16 Oct 2016

Rouget eyes Royal Ascot for Almanzor

Almanzor

Soumillon and Almanzor breeze ahead in the QIPCO British Champion Stakes at Ascot. Picture: Racingfotos.com

Almanzor confirmed his status as the best horse in Europe with an emphatic victory in the QIPCO British Champion Stakes at Ascot.

And the good news for racing fans is that he will race on as a four-year-old next year, with the Prince of Wales’s Stakes at Royal Ascot already an intended target.

The 11/8 favourite outclassed his rivals in the £1.3 million ten-furlong Group One contest, always travelling smoothly for his jockey, Christophe Soumillon.

The pair stretched clear in the final furlong to record a two-length victory over Found, the 5/2 second favourite, and recent Prix de l’Arc de Triomphe winner, Found. Jack Hobbs kept on to be third, a position he had also filled a year earlier.

It was a repeat one-two of last month’s QIPCO Irish Champion Stakes.

Rouget had come under pressure to run Almanzor in the Prix de l’Arc de Triomphe but stuck to Plan A.

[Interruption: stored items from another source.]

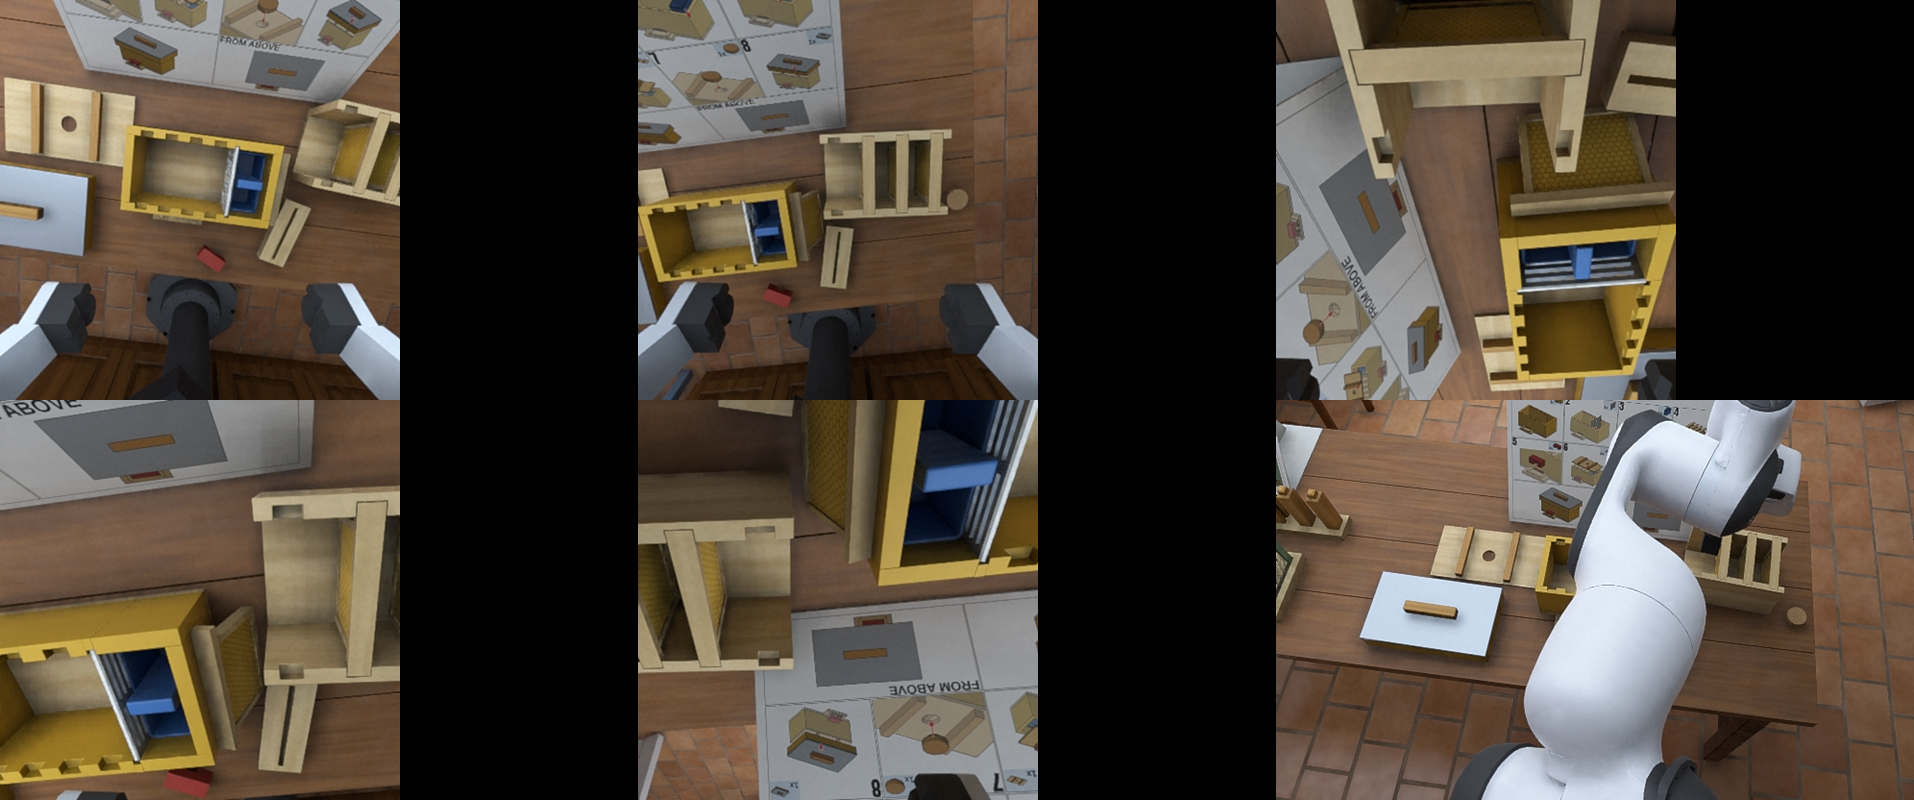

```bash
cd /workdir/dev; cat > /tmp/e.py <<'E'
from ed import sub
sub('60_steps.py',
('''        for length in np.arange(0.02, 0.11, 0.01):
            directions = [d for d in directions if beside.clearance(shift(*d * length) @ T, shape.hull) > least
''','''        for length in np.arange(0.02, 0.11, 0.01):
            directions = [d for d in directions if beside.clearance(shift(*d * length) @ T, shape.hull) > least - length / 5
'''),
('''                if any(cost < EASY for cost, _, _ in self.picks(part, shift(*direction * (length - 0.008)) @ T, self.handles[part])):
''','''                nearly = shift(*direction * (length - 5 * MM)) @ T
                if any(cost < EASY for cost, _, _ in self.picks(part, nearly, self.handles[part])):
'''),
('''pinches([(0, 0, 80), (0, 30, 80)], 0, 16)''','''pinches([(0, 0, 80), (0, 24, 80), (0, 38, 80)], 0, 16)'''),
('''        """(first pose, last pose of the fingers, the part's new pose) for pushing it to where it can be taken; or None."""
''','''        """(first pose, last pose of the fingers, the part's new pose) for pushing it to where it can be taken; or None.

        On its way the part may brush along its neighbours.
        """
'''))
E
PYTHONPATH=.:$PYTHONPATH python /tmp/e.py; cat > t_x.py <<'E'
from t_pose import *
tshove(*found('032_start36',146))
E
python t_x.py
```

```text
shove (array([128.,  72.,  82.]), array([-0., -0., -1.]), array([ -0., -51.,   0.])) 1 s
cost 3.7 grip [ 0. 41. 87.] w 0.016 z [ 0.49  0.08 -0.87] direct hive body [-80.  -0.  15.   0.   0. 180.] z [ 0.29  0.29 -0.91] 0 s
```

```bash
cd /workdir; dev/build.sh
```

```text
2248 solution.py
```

“It was the right decision to run here as the track and ground were going to suit him well,” he said. “I love this horse. It was always the plan to come here since the summer. I didn’t change my mind on what I was going to do and I’m glad I didn’t.

“I would rank him very highly against all the horses I have ever trained. It’s fantastic to win this race and fantastic to win a Group One race here. I have won this race before with Literato but that was when it was run at Newmarket. I love to come here and I love to win races here.”

Christophe Soumillon had few anxious moments aboard Almanzor despite his mount fluffing the start and said: “It’s amazing to ride a champion like him.”

Just 13 days on from her success in the Prix De L’Arc de Triomphe, Aidan O’Brien’s Found resumed her role as a perennial bridesmaid, finishing second in a QIPCO British Champions Series for a sixth time this season. She has still to win one and is now unlikely, with retirement on the cards.

O’Brien was quick to heap praise on the four-year-old, commenting: “It is an unbelievable run from her. I am delighted. What can I say really? To run so well here after running in the Arc just two weeks ago, it was a great run.”

Jack Hobbs was returning to the racecourse for the first time since suffering a stress fracture to his pelvis at Newmarket in late April.

John Gosden, his trainer, said: “It’s lovely to have him back. He wants a mile and a half, as you all noticed, and he plays about a bit – he’s still a bit of a kid.

“I’m thrilled – he’s finished behind the best three-year-old colt in Europe and the Arc winner. He’s run a great race. The mile and a half Dubai Sheema Classic [at the 2017 Dubai World Cup meeting] is our plan.”